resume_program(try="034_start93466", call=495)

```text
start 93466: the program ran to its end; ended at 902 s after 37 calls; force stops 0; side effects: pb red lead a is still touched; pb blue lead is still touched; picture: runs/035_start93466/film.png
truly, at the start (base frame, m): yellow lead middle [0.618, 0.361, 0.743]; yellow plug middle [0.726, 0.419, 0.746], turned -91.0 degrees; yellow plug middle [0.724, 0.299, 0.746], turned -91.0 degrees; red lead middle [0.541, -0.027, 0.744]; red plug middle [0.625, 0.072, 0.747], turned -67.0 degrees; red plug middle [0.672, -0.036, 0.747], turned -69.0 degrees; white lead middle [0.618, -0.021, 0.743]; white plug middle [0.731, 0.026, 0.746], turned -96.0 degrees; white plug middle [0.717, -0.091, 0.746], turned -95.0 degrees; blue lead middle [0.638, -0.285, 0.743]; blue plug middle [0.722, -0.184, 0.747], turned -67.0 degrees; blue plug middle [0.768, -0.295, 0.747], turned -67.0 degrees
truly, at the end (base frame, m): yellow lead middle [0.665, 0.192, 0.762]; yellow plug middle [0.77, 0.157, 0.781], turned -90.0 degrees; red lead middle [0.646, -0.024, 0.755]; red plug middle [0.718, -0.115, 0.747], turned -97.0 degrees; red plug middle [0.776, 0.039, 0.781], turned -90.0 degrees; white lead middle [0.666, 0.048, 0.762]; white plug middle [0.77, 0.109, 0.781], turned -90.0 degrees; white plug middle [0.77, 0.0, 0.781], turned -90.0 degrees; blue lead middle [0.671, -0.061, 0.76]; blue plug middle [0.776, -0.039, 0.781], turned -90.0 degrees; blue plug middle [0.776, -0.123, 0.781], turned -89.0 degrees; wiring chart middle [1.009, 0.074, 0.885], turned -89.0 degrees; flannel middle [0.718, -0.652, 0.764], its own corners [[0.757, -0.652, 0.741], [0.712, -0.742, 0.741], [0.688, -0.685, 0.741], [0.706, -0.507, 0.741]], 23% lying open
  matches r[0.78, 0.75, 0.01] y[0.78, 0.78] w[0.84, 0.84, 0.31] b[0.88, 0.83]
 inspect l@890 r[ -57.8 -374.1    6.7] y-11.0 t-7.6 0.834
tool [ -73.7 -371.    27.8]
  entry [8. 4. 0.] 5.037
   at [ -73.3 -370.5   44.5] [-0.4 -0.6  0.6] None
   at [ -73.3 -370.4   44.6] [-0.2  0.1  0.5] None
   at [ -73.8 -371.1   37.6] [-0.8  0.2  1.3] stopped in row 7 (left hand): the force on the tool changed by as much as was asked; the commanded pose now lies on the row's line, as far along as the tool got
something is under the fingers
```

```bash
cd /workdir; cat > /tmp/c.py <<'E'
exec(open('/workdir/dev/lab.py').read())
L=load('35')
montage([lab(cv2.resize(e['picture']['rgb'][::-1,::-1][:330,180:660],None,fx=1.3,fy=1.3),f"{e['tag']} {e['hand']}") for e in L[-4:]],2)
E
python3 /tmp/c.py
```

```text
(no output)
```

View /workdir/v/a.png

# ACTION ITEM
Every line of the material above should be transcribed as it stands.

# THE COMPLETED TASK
resume_program(try="034_start93466", call=495)

```text
start 93466: the program ran to its end; ended at 902 s after 37 calls; force stops 0; side effects: pb red lead a is still touched; pb blue lead is still touched; picture: runs/035_start93466/film.png
truly, at the start (base frame, m): yellow lead middle [0.618, 0.361, 0.743]; yellow plug middle [0.726, 0.419, 0.746], turned -91.0 degrees; yellow plug middle [0.724, 0.299, 0.746], turned -91.0 degrees; red lead middle [0.541, -0.027, 0.744]; red plug middle [0.625, 0.072, 0.747], turned -67.0 degrees; red plug middle [0.672, -0.036, 0.747], turned -69.0 degrees; white lead middle [0.618, -0.021, 0.743]; white plug middle [0.731, 0.026, 0.746], turned -96.0 degrees; white plug middle [0.717, -0.091, 0.746], turned -95.0 degrees; blue lead middle [0.638, -0.285, 0.743]; blue plug middle [0.722, -0.184, 0.747], turned -67.0 degrees; blue plug middle [0.768, -0.295, 0.747], turned -67.0 degrees
truly, at the end (base frame, m): yellow lead middle [0.665, 0.192, 0.762]; yellow plug middle [0.77, 0.157, 0.781], turned -90.0 degrees; red lead middle [0.646, -0.024, 0.755]; red plug middle [0.718, -0.115, 0.747], turned -97.0 degrees; red plug middle [0.776, 0.039, 0.781], turned -90.0 degrees; white lead middle [0.666, 0.048, 0.762]; white plug middle [0.77, 0.109, 0.781], turned -90.0 degrees; white plug middle [0.77, 0.0, 0.781], turned -90.0 degrees; blue lead middle [0.671, -0.061, 0.76]; blue plug middle [0.776, -0.039, 0.781], turned -90.0 degrees; blue plug middle [0.776, -0.123, 0.781], turned -89.0 degrees; wiring chart middle [1.009, 0.074, 0.885], turned -89.0 degrees; flannel middle [0.718, -0.652, 0.764], its own corners [[0.757, -0.652, 0.741], [0.712, -0.742, 0.741], [0.688, -0.685, 0.741], [0.706, -0.507, 0.741]], 23% lying open
  matches r[0.78, 0.75, 0.01] y[0.78, 0.78] w[0.84, 0.84, 0.31] b[0.88, 0.83]
 inspect l@890 r[ -57.8 -374.1    6.7] y-11.0 t-7.6 0.834
tool [ -73.7 -371.    27.8]
  entry [8. 4. 0.] 5.037
   at [ -73.3 -370.5   44.5] [-0.4 -0.6  0.6] None
   at [ -73.3 -370.4   44.6] [-0.2  0.1  0.5] None
   at [ -73.8 -371.1   37.6] [-0.8  0.2  1.3] stopped in row 7 (left hand): the force on the tool changed by as much as was asked; the commanded pose now lies on the row's line, as far along as the tool got
something is under the fingers
```

```bash
cd /workdir; cat > /tmp/c.py <<'E'
exec(open('/workdir/dev/lab.py').read())
L=load('35')
montage([lab(cv2.resize(e['picture']['rgb'][::-1,::-1][:330,180:660],None,fx=1.3,fy=1.3),f"{e['tag']} {e['hand']}") for e in L[-4:]],2)
E
python3 /tmp/c.py
```

```text
(no output)
```

View /workdir/v/a.png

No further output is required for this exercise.